The Work of Dance in the Age of Sacred Lives


We still don’t know what a body can do.
~Spinoza


Christina, queen of Sweden, was about to celebrate her 23 birthday when René Descartes, the 53 years old father of modern philosophy, joined her court in Stockholm. As is only fitting her young age and stature as the most powerful person in Europe, she insisted right away that Descartes will dance in her upcoming spectacular court ballet. When the philosopher boldly refused, she demanded instead that he will write the libretto for the performance. These are the circumstances that led to the composition of Descartes’ last text, The Birth of Peace, a rather strange addition to his oeuvre, constituting his only venture into poetry and politics.

Although the authorship of this text was contested very recently and for the first time by Richard A. Watson, it is difficult not to be struck by the poem itself. In essence, it is nothing less than a condensed reenactment of Hobbes’ Leviathan in verse and dance. The ballet begins with a war of all against all, which reaches its end only after the middle of the ballet, as Pallas, the sovereign - a role danced by Queen Christina herself - enters the stage. The libretto thus praises:

"Thank her for her clemency,
The good designs she has conceived,
And as for the wrongs you have received,
Suffer them patiently,
Because she has power from destiny,
Soon to end the infamy."

Other gods who play secondary roles in the dance are presented as having certain well-known dispositions. For example, Mars loves war while Earth hates it. If these gods acted in opposition to their inclinations - if, all of a sudden, Mars will seek peace while Earth will reject it - they would rightfully be blamed for abandoning their destiny. Nonetheless, Pallas, or Christina, is said to lack such a consistent, or constrictive, nature:

"Pallas alone is one and the same,
Whether in peace, whether in war.
Therefore, none of us should dare,
To check or control her judgment."

This absolute sovereign power is reiterated in the last lines of the poem, where Christina is presented as superior even to the well-grounded checks and balances exercised by the god of Peace and the god of Justice:

"By Pallas, we meant eternal wisdom; to be plain,
Pallas here rules.
Justice and Peace reign with her,
But we have only one Queen and one God."

Probably the most striking moment in the whole spectacle takes place in the penultimate act, performed by the cavaliers, danced by the corpse de ballet. Here is their own song of praise to Pallas:

"It is enough for us to live in a body,
Of which we are the arms. You are the divine flame,
Alone commands all, and we call you the soul.
It is enough for the arms to be only supple and strong."

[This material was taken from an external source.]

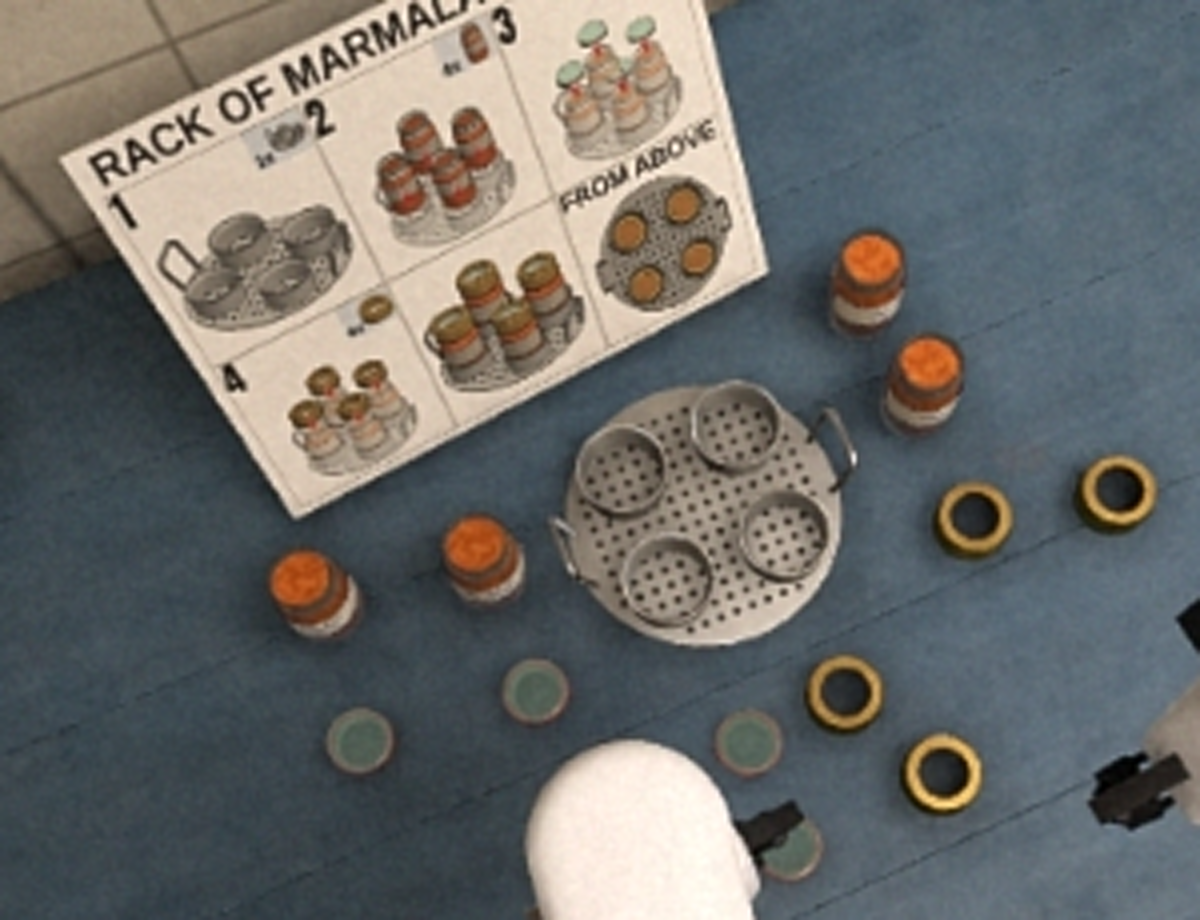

What image arises from these lines? Nothing other than the frontispiece of the Leviathan: this great monarch whose body is composed from the multitude of the people. This commonwealth now opens its collective mouth and sings together about the glory of the head of state. But here also lies the deconstructive moment of this dance: the corpse de ballet is clearly a representation of the people, which are merely bodies (corpse), like supple and strong arms with no mind of their own. But Pallas, the sovereign, is neither the choreographer nor the spectator, but another dancer, a very physical and present body rather than an ephemeral soul; it is the flesh and bones of Christina herself, jumping and twirling for the enjoyment of all.

Whether the story about Descartes’ refusal to dance is true or false, and whether he was indeed the author of the libretto for this subversive baroque performance or not, the fact of the matter is that two months after the show he was found dead, and that four years after his death Christina willfully abdicated her throne, and spent the rest of her life in exile from Sweden.

The idea that one can speak about dance, that the movement of the dancing body should or could be captured in systematic language, originates in Italy of the 15th century. Beforehand the lexicons show very little evidence of words that are meant to describe specific dance moves. Then, during the Renaissance, you have at least three distinct treatises by three different authors dedicated to the subject, the first by Domenico da Piacenza, and the others by his students, Guglielmo Ebreo and Antonio Cornazano. The humanists held that an eloquent mind is incomplete without an eloquent body. Graceful movement was perceived as a manifestation of great intelligence. As a consequence, they did not see the dancing body as separated from thought, but, like language, indistinguishable from it. Dance was conceived for the first time as an art, a techne, which was an important element in the great art of living. Along with painting, architecture, poetry and science, dance became an integral part in the edifice of man.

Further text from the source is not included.